LES TREMBLEMENTS DE TERRE EN CALABRES.
M. Victor-Emmanuel
visite la région dévastée
Une catastrophe aussi épouvantable qu'imprévue vient de plonger
toute une province d'Italie dans la misère et le deuil. La Calabre
a été ravagée par un tremblement de terre plus terrible
encore que celui qui se produisit dans cette même région il
y a vingt-deux ans, en 1883. Alors, il y eut pourtant de formidables secousses
qui passaient comme des vagues sur le sol, faisant pencher les arbres et
tomber les maisons. Il y eut une crevasse de sept kilomètres et demi
de longueur sur trente-cinq mètres de largeur et soixante-quinze
mètres de profondeur. Des maisons, des hommes, des troupeaux tombèrent
dans ces crevasses qui se refermaient en broyant tout en un instant.
Cette fois, ce fut plus effroyable encore. Des villes ont été
détruites de fond en comble, telle la jolie cité de Milato,
qui, victime déjà du tremblement de terre de 1883, avait été
réédifiée depuis. Ce n'est plus qu'un amas de ruines.
Des régions entières n'ont plus un seul de leurs villages
debout. Les récoltes sont anéanties et les pertes matérielles
dépassent toute appréciation. Mais tout cela n'est rien encore
auprès du carnage accompli par le cataclysme.
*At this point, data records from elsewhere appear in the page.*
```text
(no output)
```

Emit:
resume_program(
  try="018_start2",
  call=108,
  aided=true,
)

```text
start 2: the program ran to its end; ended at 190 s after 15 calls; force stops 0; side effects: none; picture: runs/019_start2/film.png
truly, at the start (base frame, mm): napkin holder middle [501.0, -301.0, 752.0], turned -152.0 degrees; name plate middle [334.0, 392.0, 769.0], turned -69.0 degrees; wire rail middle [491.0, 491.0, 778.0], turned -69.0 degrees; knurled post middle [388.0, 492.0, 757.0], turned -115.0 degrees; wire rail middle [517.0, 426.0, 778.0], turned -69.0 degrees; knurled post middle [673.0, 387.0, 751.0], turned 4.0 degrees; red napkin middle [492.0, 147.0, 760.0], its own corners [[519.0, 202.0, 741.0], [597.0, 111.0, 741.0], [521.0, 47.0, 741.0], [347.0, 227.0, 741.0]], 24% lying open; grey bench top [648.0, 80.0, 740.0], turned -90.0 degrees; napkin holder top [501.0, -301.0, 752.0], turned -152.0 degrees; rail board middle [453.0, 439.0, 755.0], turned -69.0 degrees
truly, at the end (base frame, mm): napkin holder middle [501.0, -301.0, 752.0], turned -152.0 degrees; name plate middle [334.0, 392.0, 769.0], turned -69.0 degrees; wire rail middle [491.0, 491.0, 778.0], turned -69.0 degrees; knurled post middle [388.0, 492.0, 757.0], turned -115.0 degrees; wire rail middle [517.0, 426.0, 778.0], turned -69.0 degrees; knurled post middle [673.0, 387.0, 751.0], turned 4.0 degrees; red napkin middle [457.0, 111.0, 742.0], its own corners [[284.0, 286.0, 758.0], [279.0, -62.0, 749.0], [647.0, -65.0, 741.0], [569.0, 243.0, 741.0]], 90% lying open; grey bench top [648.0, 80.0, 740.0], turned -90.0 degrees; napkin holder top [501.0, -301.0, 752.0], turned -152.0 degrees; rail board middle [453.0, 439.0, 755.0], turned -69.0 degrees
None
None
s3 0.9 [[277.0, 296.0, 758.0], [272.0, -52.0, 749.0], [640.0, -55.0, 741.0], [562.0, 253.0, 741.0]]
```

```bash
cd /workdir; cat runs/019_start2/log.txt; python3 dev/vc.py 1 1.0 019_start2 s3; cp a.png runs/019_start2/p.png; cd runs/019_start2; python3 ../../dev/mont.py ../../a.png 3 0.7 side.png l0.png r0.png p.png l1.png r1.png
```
Dans la seule zone
de Trifani, on compte plus de six cents morts et de deux cents blessés.
Cette épouvantable catastrophe a eu le plus douloureux retentissement;
elle a ému la pitié générale et exalté
les sentiments de bienfaisance et de charité, non seulement en Italie,
mais aussi dans toutes nos régions françaises.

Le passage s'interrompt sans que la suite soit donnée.